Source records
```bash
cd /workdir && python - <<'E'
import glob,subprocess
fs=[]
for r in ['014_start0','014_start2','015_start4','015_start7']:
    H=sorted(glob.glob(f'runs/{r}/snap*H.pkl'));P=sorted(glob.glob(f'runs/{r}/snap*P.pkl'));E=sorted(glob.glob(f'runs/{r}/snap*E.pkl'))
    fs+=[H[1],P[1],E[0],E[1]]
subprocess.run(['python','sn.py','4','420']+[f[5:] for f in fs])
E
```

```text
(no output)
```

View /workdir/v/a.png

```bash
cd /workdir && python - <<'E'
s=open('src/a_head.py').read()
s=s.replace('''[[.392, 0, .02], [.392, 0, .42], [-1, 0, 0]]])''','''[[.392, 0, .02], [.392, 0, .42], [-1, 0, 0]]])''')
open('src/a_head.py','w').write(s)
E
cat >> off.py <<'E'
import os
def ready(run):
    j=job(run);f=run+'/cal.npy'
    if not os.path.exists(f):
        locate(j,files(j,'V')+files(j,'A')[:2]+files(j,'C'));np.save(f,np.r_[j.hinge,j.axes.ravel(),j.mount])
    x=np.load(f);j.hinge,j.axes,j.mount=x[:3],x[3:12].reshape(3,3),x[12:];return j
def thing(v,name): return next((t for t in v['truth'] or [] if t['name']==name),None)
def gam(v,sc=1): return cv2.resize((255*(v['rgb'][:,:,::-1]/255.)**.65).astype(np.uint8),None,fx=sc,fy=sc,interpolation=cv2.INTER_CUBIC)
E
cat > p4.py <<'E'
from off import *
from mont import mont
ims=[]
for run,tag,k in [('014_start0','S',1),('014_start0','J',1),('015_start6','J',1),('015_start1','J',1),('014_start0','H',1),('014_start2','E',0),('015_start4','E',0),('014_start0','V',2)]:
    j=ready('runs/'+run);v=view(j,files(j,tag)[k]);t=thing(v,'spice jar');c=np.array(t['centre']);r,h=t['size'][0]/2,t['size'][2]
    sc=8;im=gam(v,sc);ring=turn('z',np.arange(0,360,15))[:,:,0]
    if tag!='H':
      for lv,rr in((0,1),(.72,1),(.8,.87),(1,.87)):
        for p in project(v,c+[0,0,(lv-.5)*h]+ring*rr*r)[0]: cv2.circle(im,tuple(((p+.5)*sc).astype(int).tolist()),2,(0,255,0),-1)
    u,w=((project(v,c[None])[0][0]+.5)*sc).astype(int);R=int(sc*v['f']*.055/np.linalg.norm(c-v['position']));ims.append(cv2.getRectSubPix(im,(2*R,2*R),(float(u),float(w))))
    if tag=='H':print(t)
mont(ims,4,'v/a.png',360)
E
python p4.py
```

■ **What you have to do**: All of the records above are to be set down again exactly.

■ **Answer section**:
```bash
cd /workdir && python - <<'E'
import glob,subprocess
fs=[]
for r in ['014_start0','014_start2','015_start4','015_start7']:
    H=sorted(glob.glob(f'runs/{r}/snap*H.pkl'));P=sorted(glob.glob(f'runs/{r}/snap*P.pkl'));E=sorted(glob.glob(f'runs/{r}/snap*E.pkl'))
    fs+=[H[1],P[1],E[0],E[1]]
subprocess.run(['python','sn.py','4','420']+[f[5:] for f in fs])
E
```

```text
(no output)
```

View /workdir/v/a.png

```bash
cd /workdir && python - <<'E'
s=open('src/a_head.py').read()
s=s.replace('''[[.392, 0, .02], [.392, 0, .42], [-1, 0, 0]]])''','''[[.392, 0, .02], [.392, 0, .42], [-1, 0, 0]]])''')
open('src/a_head.py','w').write(s)
E
cat >> off.py <<'E'
import os
def ready(run):
    j=job(run);f=run+'/cal.npy'
    if not os.path.exists(f):
        locate(j,files(j,'V')+files(j,'A')[:2]+files(j,'C'));np.save(f,np.r_[j.hinge,j.axes.ravel(),j.mount])
    x=np.load(f);j.hinge,j.axes,j.mount=x[:3],x[3:12].reshape(3,3),x[12:];return j
def thing(v,name): return next((t for t in v['truth'] or [] if t['name']==name),None)
def gam(v,sc=1): return cv2.resize((255*(v['rgb'][:,:,::-1]/255.)**.65).astype(np.uint8),None,fx=sc,fy=sc,interpolation=cv2.INTER_CUBIC)
E
cat > p4.py <<'E'
from off import *
from mont import mont
ims=[]
for run,tag,k in [('014_start0','S',1),('014_start0','J',1),('015_start6','J',1),('015_start1','J',1),('014_start0','H',1),('014_start2','E',0),('015_start4','E',0),('014_start0','V',2)]:
    j=ready('runs/'+run);v=view(j,files(j,tag)[k]);t=thing(v,'spice jar');c=np.array(t['centre']);r,h=t['size'][0]/2,t['size'][2]
    sc=8;im=gam(v,sc);ring=turn('z',np.arange(0,360,15))[:,:,0]
    if tag!='H':
      for lv,rr in((0,1),(.72,1),(.8,.87),(1,.87)):
        for p in project(v,c+[0,0,(lv-.5)*h]+ring*rr*r)[0]: cv2.circle(im,tuple(((p+.5)*sc).astype(int).tolist()),2,(0,255,0),-1)
    u,w=((project(v,c[None])[0][0]+.5)*sc).astype(int);R=int(sc*v['f']*.055/np.linalg.norm(c-v['position']));ims.append(cv2.getRectSubPix(im,(2*R,2*R),(float(u),float(w))))
    if tag=='H':print(t)
mont(ims,4,'v/a.png',360)
E
python p4.py
```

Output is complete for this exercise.